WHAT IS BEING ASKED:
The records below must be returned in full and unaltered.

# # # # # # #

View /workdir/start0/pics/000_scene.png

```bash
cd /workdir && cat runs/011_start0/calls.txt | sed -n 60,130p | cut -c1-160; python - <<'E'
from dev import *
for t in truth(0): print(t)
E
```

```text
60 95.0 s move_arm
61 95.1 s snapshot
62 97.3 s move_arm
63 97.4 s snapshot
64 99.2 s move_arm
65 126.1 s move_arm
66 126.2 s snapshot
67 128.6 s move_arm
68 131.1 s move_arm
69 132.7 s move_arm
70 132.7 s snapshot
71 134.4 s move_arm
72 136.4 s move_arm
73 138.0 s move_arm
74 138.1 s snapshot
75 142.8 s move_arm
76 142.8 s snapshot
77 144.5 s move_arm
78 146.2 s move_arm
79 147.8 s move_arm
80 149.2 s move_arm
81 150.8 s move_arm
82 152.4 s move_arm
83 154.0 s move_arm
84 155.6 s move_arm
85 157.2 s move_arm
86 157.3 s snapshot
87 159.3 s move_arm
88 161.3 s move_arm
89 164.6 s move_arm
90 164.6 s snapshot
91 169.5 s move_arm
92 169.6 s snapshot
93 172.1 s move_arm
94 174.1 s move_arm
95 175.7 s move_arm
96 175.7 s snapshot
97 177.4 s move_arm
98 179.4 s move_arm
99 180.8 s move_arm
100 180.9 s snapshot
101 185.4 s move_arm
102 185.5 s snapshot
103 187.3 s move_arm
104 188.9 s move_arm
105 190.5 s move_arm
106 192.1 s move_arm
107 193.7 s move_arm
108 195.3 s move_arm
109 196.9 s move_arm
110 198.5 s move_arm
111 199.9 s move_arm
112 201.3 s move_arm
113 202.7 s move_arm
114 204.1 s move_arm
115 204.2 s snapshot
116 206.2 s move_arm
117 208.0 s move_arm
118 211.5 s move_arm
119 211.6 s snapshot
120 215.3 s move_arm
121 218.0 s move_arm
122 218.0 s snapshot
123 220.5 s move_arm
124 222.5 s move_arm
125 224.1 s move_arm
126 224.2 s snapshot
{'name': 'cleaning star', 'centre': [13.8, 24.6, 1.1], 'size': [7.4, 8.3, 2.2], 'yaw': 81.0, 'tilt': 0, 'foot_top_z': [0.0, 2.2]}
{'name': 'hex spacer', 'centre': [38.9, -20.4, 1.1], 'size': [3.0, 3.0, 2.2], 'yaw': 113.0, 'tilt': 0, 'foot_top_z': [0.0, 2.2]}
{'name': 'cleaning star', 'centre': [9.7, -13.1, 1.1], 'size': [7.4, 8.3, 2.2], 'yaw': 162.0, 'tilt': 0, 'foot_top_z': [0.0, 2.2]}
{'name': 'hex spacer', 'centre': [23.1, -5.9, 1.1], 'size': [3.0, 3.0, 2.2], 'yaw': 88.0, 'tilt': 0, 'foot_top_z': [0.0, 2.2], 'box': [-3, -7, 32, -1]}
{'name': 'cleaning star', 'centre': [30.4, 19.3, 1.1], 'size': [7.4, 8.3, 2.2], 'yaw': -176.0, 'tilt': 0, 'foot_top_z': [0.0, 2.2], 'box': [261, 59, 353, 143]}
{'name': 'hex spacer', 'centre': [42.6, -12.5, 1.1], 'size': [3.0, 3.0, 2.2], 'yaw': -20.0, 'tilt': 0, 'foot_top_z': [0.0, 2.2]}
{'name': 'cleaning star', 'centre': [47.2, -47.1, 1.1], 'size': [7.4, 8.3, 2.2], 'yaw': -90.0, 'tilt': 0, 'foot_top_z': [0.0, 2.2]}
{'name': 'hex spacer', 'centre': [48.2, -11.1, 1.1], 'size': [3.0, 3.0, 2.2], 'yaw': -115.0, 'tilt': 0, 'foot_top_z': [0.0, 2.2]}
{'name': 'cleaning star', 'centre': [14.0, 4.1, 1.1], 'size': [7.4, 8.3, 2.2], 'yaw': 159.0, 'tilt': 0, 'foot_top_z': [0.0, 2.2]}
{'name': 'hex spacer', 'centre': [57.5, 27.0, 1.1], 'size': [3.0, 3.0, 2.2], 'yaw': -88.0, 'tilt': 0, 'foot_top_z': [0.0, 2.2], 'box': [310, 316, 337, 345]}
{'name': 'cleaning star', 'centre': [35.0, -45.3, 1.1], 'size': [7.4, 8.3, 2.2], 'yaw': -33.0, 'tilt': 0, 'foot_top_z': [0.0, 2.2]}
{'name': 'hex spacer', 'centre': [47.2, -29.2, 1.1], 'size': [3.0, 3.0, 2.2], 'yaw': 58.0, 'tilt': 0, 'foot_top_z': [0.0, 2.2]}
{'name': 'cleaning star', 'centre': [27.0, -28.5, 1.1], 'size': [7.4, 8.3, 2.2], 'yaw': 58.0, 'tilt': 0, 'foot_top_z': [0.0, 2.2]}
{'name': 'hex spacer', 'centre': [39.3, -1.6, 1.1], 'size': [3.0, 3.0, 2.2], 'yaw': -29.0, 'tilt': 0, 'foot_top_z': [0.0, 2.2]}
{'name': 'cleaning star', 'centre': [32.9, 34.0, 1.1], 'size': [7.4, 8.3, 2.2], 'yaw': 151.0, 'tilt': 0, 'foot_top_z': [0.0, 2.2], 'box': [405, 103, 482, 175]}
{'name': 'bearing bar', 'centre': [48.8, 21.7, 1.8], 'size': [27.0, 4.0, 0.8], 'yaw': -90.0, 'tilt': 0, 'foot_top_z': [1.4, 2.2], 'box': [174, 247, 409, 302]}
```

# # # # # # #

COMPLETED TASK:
View /workdir/start0/pics/000_scene.png

```bash
cd /workdir && cat runs/011_start0/calls.txt | sed -n 60,130p | cut -c1-160; python - <<'E'
from dev import *
for t in truth(0): print(t)
E
```

```text
60 95.0 s move_arm
61 95.1 s snapshot
62 97.3 s move_arm
63 97.4 s snapshot
64 99.2 s move_arm
65 126.1 s move_arm
66 126.2 s snapshot
67 128.6 s move_arm
68 131.1 s move_arm
69 132.7 s move_arm
70 132.7 s snapshot
71 134.4 s move_arm
72 136.4 s move_arm
73 138.0 s move_arm
74 138.1 s snapshot
75 142.8 s move_arm
76 142.8 s snapshot
77 144.5 s move_arm
78 146.2 s move_arm
79 147.8 s move_arm
80 149.2 s move_arm
81 150.8 s move_arm
82 152.4 s move_arm
83 154.0 s move_arm
84 155.6 s move_arm
85 157.2 s move_arm
86 157.3 s snapshot
87 159.3 s move_arm
88 161.3 s move_arm
89 164.6 s move_arm
90 164.6 s snapshot
91 169.5 s move_arm
92 169.6 s snapshot
93 172.1 s move_arm
94 174.1 s move_arm
95 175.7 s move_arm
96 175.7 s snapshot
97 177.4 s move_arm
98 179.4 s move_arm
99 180.8 s move_arm
100 180.9 s snapshot
101 185.4 s move_arm
102 185.5 s snapshot
103 187.3 s move_arm
104 188.9 s move_arm
105 190.5 s move_arm
106 192.1 s move_arm
107 193.7 s move_arm
108 195.3 s move_arm
109 196.9 s move_arm
110 198.5 s move_arm
111 199.9 s move_arm
112 201.3 s move_arm
113 202.7 s move_arm
114 204.1 s move_arm
115 204.2 s snapshot
116 206.2 s move_arm
117 208.0 s move_arm
118 211.5 s move_arm
119 211.6 s snapshot
120 215.3 s move_arm
121 218.0 s move_arm
122 218.0 s snapshot
123 220.5 s move_arm
124 222.5 s move_arm
125 224.1 s move_arm
126 224.2 s snapshot
{'name': 'cleaning star', 'centre': [13.8, 24.6, 1.1], 'size': [7.4, 8.3, 2.2], 'yaw': 81.0, 'tilt': 0, 'foot_top_z': [0.0, 2.2]}
{'name': 'hex spacer', 'centre': [38.9, -20.4, 1.1], 'size': [3.0, 3.0, 2.2], 'yaw': 113.0, 'tilt': 0, 'foot_top_z': [0.0, 2.2]}
{'name': 'cleaning star', 'centre': [9.7, -13.1, 1.1], 'size': [7.4, 8.3, 2.2], 'yaw': 162.0, 'tilt': 0, 'foot_top_z': [0.0, 2.2]}
{'name': 'hex spacer', 'centre': [23.1, -5.9, 1.1], 'size': [3.0, 3.0, 2.2], 'yaw': 88.0, 'tilt': 0, 'foot_top_z': [0.0, 2.2], 'box': [-3, -7, 32, -1]}
{'name': 'cleaning star', 'centre': [30.4, 19.3, 1.1], 'size': [7.4, 8.3, 2.2], 'yaw': -176.0, 'tilt': 0, 'foot_top_z': [0.0, 2.2], 'box': [261, 59, 353, 143]}
{'name': 'hex spacer', 'centre': [42.6, -12.5, 1.1], 'size': [3.0, 3.0, 2.2], 'yaw': -20.0, 'tilt': 0, 'foot_top_z': [0.0, 2.2]}
{'name': 'cleaning star', 'centre': [47.2, -47.1, 1.1], 'size': [7.4, 8.3, 2.2], 'yaw': -90.0, 'tilt': 0, 'foot_top_z': [0.0, 2.2]}
{'name': 'hex spacer', 'centre': [48.2, -11.1, 1.1], 'size': [3.0, 3.0, 2.2], 'yaw': -115.0, 'tilt': 0, 'foot_top_z': [0.0, 2.2]}
{'name': 'cleaning star', 'centre': [14.0, 4.1, 1.1], 'size': [7.4, 8.3, 2.2], 'yaw': 159.0, 'tilt': 0, 'foot_top_z': [0.0, 2.2]}
{'name': 'hex spacer', 'centre': [57.5, 27.0, 1.1], 'size': [3.0, 3.0, 2.2], 'yaw': -88.0, 'tilt': 0, 'foot_top_z': [0.0, 2.2], 'box': [310, 316, 337, 345]}
{'name': 'cleaning star', 'centre': [35.0, -45.3, 1.1], 'size': [7.4, 8.3, 2.2], 'yaw': -33.0, 'tilt': 0, 'foot_top_z': [0.0, 2.2]}
{'name': 'hex spacer', 'centre': [47.2, -29.2, 1.1], 'size': [3.0, 3.0, 2.2], 'yaw': 58.0, 'tilt': 0, 'foot_top_z': [0.0, 2.2]}
{'name': 'cleaning star', 'centre': [27.0, -28.5, 1.1], 'size': [7.4, 8.3, 2.2], 'yaw': 58.0, 'tilt': 0, 'foot_top_z': [0.0, 2.2]}
{'name': 'hex spacer', 'centre': [39.3, -1.6, 1.1], 'size': [3.0, 3.0, 2.2], 'yaw': -29.0, 'tilt': 0, 'foot_top_z': [0.0, 2.2]}
{'name': 'cleaning star', 'centre': [32.9, 34.0, 1.1], 'size': [7.4, 8.3, 2.2], 'yaw': 151.0, 'tilt': 0, 'foot_top_z': [0.0, 2.2], 'box': [405, 103, 482, 175]}
{'name': 'bearing bar', 'centre': [48.8, 21.7, 1.8], 'size': [27.0, 4.0, 0.8], 'yaw': -90.0, 'tilt': 0, 'foot_top_z': [1.4, 2.2], 'box': [174, 247, 409, 302]}
```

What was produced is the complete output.